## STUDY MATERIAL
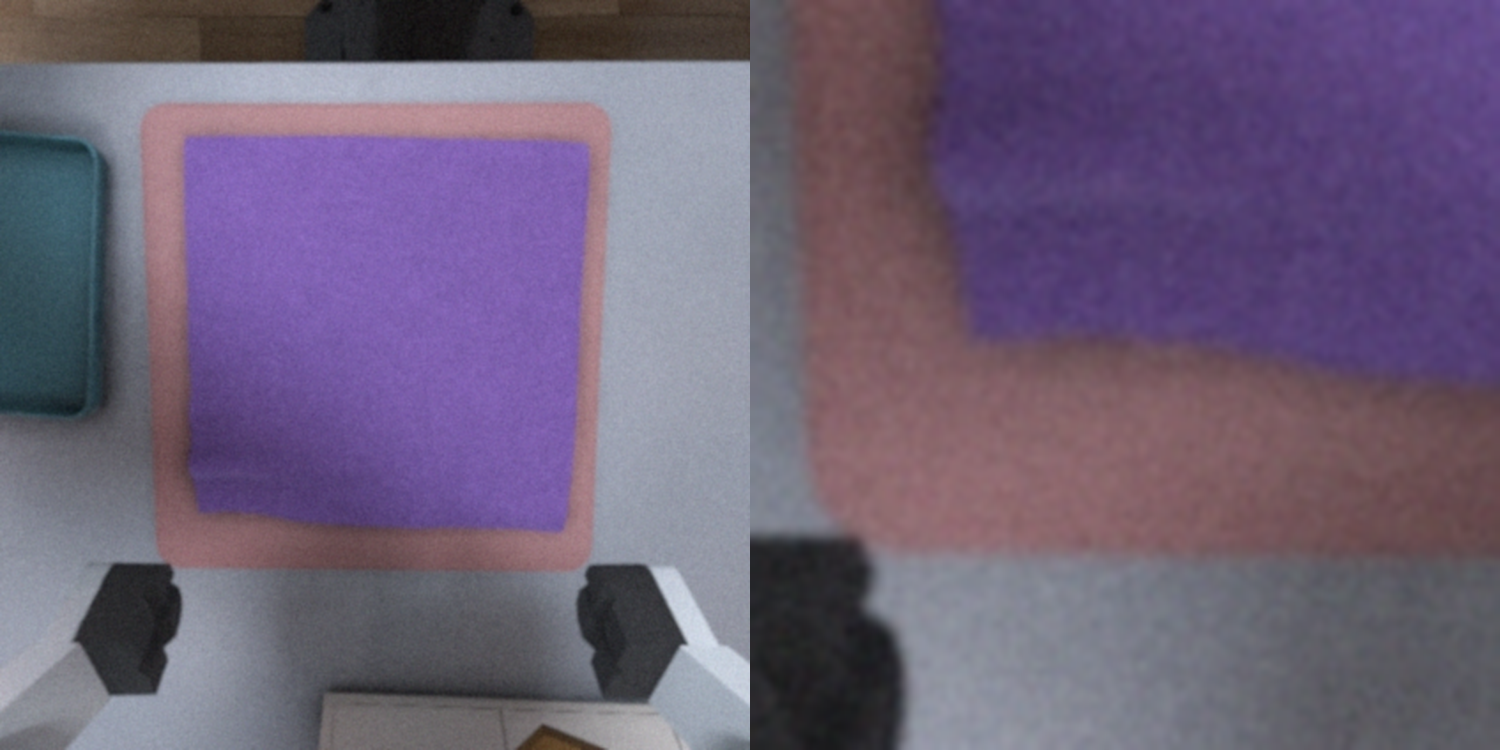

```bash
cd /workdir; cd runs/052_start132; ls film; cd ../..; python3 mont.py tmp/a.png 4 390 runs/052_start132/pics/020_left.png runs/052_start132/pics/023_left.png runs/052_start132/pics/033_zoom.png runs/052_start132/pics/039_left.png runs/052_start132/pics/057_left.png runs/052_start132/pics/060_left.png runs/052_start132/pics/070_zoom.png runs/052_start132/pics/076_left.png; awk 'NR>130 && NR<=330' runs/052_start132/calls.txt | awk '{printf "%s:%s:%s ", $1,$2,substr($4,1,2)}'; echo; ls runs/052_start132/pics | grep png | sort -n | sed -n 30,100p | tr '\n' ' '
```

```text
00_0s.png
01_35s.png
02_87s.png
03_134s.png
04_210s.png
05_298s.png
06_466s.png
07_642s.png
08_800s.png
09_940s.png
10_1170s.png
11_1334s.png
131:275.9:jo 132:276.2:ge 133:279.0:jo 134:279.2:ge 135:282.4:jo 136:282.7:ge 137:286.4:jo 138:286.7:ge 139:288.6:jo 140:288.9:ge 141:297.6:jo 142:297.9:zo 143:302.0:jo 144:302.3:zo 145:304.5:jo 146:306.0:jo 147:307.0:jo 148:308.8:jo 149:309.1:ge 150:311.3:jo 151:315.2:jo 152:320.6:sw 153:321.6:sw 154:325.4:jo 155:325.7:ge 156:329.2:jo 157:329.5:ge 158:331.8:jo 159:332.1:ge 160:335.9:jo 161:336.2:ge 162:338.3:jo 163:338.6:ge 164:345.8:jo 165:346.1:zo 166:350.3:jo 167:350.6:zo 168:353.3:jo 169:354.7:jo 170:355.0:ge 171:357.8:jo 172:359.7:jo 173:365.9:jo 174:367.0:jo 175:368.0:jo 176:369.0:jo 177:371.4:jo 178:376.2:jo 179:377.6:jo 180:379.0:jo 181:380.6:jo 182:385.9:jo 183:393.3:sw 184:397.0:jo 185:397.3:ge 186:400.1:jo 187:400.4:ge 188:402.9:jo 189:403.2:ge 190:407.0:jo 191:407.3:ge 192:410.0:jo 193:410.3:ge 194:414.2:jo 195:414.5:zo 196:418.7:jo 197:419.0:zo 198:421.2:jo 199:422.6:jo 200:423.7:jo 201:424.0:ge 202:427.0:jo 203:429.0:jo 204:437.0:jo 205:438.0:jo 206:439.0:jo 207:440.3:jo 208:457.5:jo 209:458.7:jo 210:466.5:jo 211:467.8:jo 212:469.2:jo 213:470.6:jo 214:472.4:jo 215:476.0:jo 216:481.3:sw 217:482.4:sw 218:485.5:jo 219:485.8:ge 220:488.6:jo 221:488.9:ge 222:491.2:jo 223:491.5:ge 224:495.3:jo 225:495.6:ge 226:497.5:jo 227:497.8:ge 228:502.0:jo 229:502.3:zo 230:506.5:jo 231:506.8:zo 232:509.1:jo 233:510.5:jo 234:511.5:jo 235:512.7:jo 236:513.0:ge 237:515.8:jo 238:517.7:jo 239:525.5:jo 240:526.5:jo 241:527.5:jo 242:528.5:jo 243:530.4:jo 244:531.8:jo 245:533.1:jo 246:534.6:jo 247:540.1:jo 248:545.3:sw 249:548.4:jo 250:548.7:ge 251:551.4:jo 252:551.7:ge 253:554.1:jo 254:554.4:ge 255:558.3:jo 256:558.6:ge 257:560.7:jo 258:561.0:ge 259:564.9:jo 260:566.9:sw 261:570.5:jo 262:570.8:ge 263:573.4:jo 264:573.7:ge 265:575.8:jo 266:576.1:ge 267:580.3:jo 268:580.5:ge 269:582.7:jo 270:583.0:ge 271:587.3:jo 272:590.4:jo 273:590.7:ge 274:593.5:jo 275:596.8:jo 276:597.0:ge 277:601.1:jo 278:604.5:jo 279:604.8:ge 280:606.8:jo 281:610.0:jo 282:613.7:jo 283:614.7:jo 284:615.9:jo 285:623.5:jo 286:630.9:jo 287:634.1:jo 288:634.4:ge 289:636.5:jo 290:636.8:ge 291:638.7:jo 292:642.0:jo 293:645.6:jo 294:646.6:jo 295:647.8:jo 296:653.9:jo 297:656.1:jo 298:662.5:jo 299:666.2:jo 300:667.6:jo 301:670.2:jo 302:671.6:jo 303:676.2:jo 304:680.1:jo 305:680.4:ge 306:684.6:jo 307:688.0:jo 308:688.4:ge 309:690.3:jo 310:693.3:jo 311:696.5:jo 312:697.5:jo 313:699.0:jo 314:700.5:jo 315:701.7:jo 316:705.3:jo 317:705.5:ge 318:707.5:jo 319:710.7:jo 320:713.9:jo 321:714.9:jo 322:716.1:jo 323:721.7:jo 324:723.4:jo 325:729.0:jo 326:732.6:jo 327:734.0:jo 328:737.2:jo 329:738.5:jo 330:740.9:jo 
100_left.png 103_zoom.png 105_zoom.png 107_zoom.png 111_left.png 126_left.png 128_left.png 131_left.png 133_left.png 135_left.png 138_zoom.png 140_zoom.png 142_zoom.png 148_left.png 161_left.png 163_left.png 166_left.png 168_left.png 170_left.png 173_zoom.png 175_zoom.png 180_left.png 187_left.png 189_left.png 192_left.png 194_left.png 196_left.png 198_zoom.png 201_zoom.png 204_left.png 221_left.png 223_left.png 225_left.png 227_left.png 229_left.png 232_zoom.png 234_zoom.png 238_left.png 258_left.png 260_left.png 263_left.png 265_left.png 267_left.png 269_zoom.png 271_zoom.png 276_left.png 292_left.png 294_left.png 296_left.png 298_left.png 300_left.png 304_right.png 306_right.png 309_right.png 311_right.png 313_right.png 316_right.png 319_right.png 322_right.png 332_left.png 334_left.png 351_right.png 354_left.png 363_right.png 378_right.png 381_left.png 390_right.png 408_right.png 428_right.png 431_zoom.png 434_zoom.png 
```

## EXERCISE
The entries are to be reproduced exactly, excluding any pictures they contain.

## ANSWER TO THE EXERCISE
```bash
cd /workdir; cd runs/052_start132; ls film; cd ../..; python3 mont.py tmp/a.png 4 390 runs/052_start132/pics/020_left.png runs/052_start132/pics/023_left.png runs/052_start132/pics/033_zoom.png runs/052_start132/pics/039_left.png runs/052_start132/pics/057_left.png runs/052_start132/pics/060_left.png runs/052_start132/pics/070_zoom.png runs/052_start132/pics/076_left.png; awk 'NR>130 && NR<=330' runs/052_start132/calls.txt | awk '{printf "%s:%s:%s ", $1,$2,substr($4,1,2)}'; echo; ls runs/052_start132/pics | grep png | sort -n | sed -n 30,100p | tr '\n' ' '
```

```text
00_0s.png
01_35s.png
02_87s.png
03_134s.png
04_210s.png
05_298s.png
06_466s.png
07_642s.png
08_800s.png
09_940s.png
10_1170s.png
11_1334s.png
131:275.9:jo 132:276.2:ge 133:279.0:jo 134:279.2:ge 135:282.4:jo 136:282.7:ge 137:286.4:jo 138:286.7:ge 139:288.6:jo 140:288.9:ge 141:297.6:jo 142:297.9:zo 143:302.0:jo 144:302.3:zo 145:304.5:jo 146:306.0:jo 147:307.0:jo 148:308.8:jo 149:309.1:ge 150:311.3:jo 151:315.2:jo 152:320.6:sw 153:321.6:sw 154:325.4:jo 155:325.7:ge 156:329.2:jo 157:329.5:ge 158:331.8:jo 159:332.1:ge 160:335.9:jo 161:336.2:ge 162:338.3:jo 163:338.6:ge 164:345.8:jo 165:346.1:zo 166:350.3:jo 167:350.6:zo 168:353.3:jo 169:354.7:jo 170:355.0:ge 171:357.8:jo 172:359.7:jo 173:365.9:jo 174:367.0:jo 175:368.0:jo 176:369.0:jo 177:371.4:jo 178:376.2:jo 179:377.6:jo 180:379.0:jo 181:380.6:jo 182:385.9:jo 183:393.3:sw 184:397.0:jo 185:397.3:ge 186:400.1:jo 187:400.4:ge 188:402.9:jo 189:403.2:ge 190:407.0:jo 191:407.3:ge 192:410.0:jo 193:410.3:ge 194:414.2:jo 195:414.5:zo 196:418.7:jo 197:419.0:zo 198:421.2:jo 199:422.6:jo 200:423.7:jo 201:424.0:ge 202:427.0:jo 203:429.0:jo 204:437.0:jo 205:438.0:jo 206:439.0:jo 207:440.3:jo 208:457.5:jo 209:458.7:jo 210:466.5:jo 211:467.8:jo 212:469.2:jo 213:470.6:jo 214:472.4:jo 215:476.0:jo 216:481.3:sw 217:482.4:sw 218:485.5:jo 219:485.8:ge 220:488.6:jo 221:488.9:ge 222:491.2:jo 223:491.5:ge 224:495.3:jo 225:495.6:ge 226:497.5:jo 227:497.8:ge 228:502.0:jo 229:502.3:zo 230:506.5:jo 231:506.8:zo 232:509.1:jo 233:510.5:jo 234:511.5:jo 235:512.7:jo 236:513.0:ge 237:515.8:jo 238:517.7:jo 239:525.5:jo 240:526.5:jo 241:527.5:jo 242:528.5:jo 243:530.4:jo 244:531.8:jo 245:533.1:jo 246:534.6:jo 247:540.1:jo 248:545.3:sw 249:548.4:jo 250:548.7:ge 251:551.4:jo 252:551.7:ge 253:554.1:jo 254:554.4:ge 255:558.3:jo 256:558.6:ge 257:560.7:jo 258:561.0:ge 259:564.9:jo 260:566.9:sw 261:570.5:jo 262:570.8:ge 263:573.4:jo 264:573.7:ge 265:575.8:jo 266:576.1:ge 267:580.3:jo 268:580.5:ge 269:582.7:jo 270:583.0:ge 271:587.3:jo 272:590.4:jo 273:590.7:ge 274:593.5:jo 275:596.8:jo 276:597.0:ge 277:601.1:jo 278:604.5:jo 279:604.8:ge 280:606.8:jo 281:610.0:jo 282:613.7:jo 283:614.7:jo 284:615.9:jo 285:623.5:jo 286:630.9:jo 287:634.1:jo 288:634.4:ge 289:636.5:jo 290:636.8:ge 291:638.7:jo 292:642.0:jo 293:645.6:jo 294:646.6:jo 295:647.8:jo 296:653.9:jo 297:656.1:jo 298:662.5:jo 299:666.2:jo 300:667.6:jo 301:670.2:jo 302:671.6:jo 303:676.2:jo 304:680.1:jo 305:680.4:ge 306:684.6:jo 307:688.0:jo 308:688.4:ge 309:690.3:jo 310:693.3:jo 311:696.5:jo 312:697.5:jo 313:699.0:jo 314:700.5:jo 315:701.7:jo 316:705.3:jo 317:705.5:ge 318:707.5:jo 319:710.7:jo 320:713.9:jo 321:714.9:jo 322:716.1:jo 323:721.7:jo 324:723.4:jo 325:729.0:jo 326:732.6:jo 327:734.0:jo 328:737.2:jo 329:738.5:jo 330:740.9:jo 
100_left.png 103_zoom.png 105_zoom.png 107_zoom.png 111_left.png 126_left.png 128_left.png 131_left.png 133_left.png 135_left.png 138_zoom.png 140_zoom.png 142_zoom.png 148_left.png 161_left.png 163_left.png 166_left.png 168_left.png 170_left.png 173_zoom.png 175_zoom.png 180_left.png 187_left.png 189_left.png 192_left.png 194_left.png 196_left.png 198_zoom.png 201_zoom.png 204_left.png 221_left.png 223_left.png 225_left.png 227_left.png 229_left.png 232_zoom.png 234_zoom.png 238_left.png 258_left.png 260_left.png 263_left.png 265_left.png 267_left.png 269_zoom.png 271_zoom.png 276_left.png 292_left.png 294_left.png 296_left.png 298_left.png 300_left.png 304_right.png 306_right.png 309_right.png 311_right.png 313_right.png 316_right.png 319_right.png 322_right.png 332_left.png 334_left.png 351_right.png 354_left.png 363_right.png 378_right.png 381_left.png 390_right.png 408_right.png 428_right.png 431_zoom.png 434_zoom.png 
```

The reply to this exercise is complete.